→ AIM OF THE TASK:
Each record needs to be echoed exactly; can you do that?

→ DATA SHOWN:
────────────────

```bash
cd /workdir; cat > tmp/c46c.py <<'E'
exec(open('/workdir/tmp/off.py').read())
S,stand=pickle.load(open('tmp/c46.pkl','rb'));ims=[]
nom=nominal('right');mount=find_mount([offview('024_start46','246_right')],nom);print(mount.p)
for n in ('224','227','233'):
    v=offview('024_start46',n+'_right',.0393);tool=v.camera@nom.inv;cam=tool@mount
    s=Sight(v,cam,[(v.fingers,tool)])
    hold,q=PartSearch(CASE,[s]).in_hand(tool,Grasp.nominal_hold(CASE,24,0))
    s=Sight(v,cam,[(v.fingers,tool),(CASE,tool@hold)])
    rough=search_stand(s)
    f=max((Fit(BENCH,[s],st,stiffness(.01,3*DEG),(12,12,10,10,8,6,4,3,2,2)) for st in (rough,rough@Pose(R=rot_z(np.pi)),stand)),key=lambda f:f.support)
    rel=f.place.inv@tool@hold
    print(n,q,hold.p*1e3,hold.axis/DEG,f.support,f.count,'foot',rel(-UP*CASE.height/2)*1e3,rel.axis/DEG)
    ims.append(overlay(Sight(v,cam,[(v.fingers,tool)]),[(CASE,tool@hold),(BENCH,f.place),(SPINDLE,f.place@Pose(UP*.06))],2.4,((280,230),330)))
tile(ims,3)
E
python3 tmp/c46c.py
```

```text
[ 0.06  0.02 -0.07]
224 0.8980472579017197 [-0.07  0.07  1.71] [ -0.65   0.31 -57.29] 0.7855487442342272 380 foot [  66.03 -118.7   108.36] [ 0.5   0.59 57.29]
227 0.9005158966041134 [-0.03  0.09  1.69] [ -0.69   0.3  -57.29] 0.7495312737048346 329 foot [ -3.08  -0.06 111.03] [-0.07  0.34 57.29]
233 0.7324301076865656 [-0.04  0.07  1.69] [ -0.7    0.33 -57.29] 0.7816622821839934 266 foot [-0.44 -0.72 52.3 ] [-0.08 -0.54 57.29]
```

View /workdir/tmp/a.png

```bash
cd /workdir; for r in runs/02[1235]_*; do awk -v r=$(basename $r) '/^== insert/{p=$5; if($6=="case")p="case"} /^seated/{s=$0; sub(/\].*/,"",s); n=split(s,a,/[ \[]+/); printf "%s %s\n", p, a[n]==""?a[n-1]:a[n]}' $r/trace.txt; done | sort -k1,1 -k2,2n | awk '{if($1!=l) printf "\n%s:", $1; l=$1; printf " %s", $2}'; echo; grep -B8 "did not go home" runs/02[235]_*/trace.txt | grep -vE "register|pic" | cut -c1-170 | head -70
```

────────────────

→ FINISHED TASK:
```bash
cd /workdir; cat > tmp/c46c.py <<'E'
exec(open('/workdir/tmp/off.py').read())
S,stand=pickle.load(open('tmp/c46.pkl','rb'));ims=[]
nom=nominal('right');mount=find_mount([offview('024_start46','246_right')],nom);print(mount.p)
for n in ('224','227','233'):
    v=offview('024_start46',n+'_right',.0393);tool=v.camera@nom.inv;cam=tool@mount
    s=Sight(v,cam,[(v.fingers,tool)])
    hold,q=PartSearch(CASE,[s]).in_hand(tool,Grasp.nominal_hold(CASE,24,0))
    s=Sight(v,cam,[(v.fingers,tool),(CASE,tool@hold)])
    rough=search_stand(s)
    f=max((Fit(BENCH,[s],st,stiffness(.01,3*DEG),(12,12,10,10,8,6,4,3,2,2)) for st in (rough,rough@Pose(R=rot_z(np.pi)),stand)),key=lambda f:f.support)
    rel=f.place.inv@tool@hold
    print(n,q,hold.p*1e3,hold.axis/DEG,f.support,f.count,'foot',rel(-UP*CASE.height/2)*1e3,rel.axis/DEG)
    ims.append(overlay(Sight(v,cam,[(v.fingers,tool)]),[(CASE,tool@hold),(BENCH,f.place),(SPINDLE,f.place@Pose(UP*.06))],2.4,((280,230),330)))
tile(ims,3)
E
python3 tmp/c46c.py
```

```text
[ 0.06  0.02 -0.07]
224 0.8980472579017197 [-0.07  0.07  1.71] [ -0.65   0.31 -57.29] 0.7855487442342272 380 foot [  66.03 -118.7   108.36] [ 0.5   0.59 57.29]
227 0.9005158966041134 [-0.03  0.09  1.69] [ -0.69   0.3  -57.29] 0.7495312737048346 329 foot [ -3.08  -0.06 111.03] [-0.07  0.34 57.29]
233 0.7324301076865656 [-0.04  0.07  1.69] [ -0.7    0.33 -57.29] 0.7816622821839934 266 foot [-0.44 -0.72 52.3 ] [-0.08 -0.54 57.29]
```

View /workdir/tmp/a.png

```bash
cd /workdir; for r in runs/02[1235]_*; do awk -v r=$(basename $r) '/^== insert/{p=$5; if($6=="case")p="case"} /^seated/{s=$0; sub(/\].*/,"",s); n=split(s,a,/[ \[]+/); printf "%s %s\n", p, a[n]==""?a[n-1]:a[n]}' $r/trace.txt; done | sort -k1,1 -k2,2n | awk '{if($1!=l) printf "\n%s:", $1; l=$1; printf " %s", $2}'; echo; grep -B8 "did not go home" runs/02[235]_*/trace.txt | grep -vE "register|pic" | cut -c1-170 | head -70
```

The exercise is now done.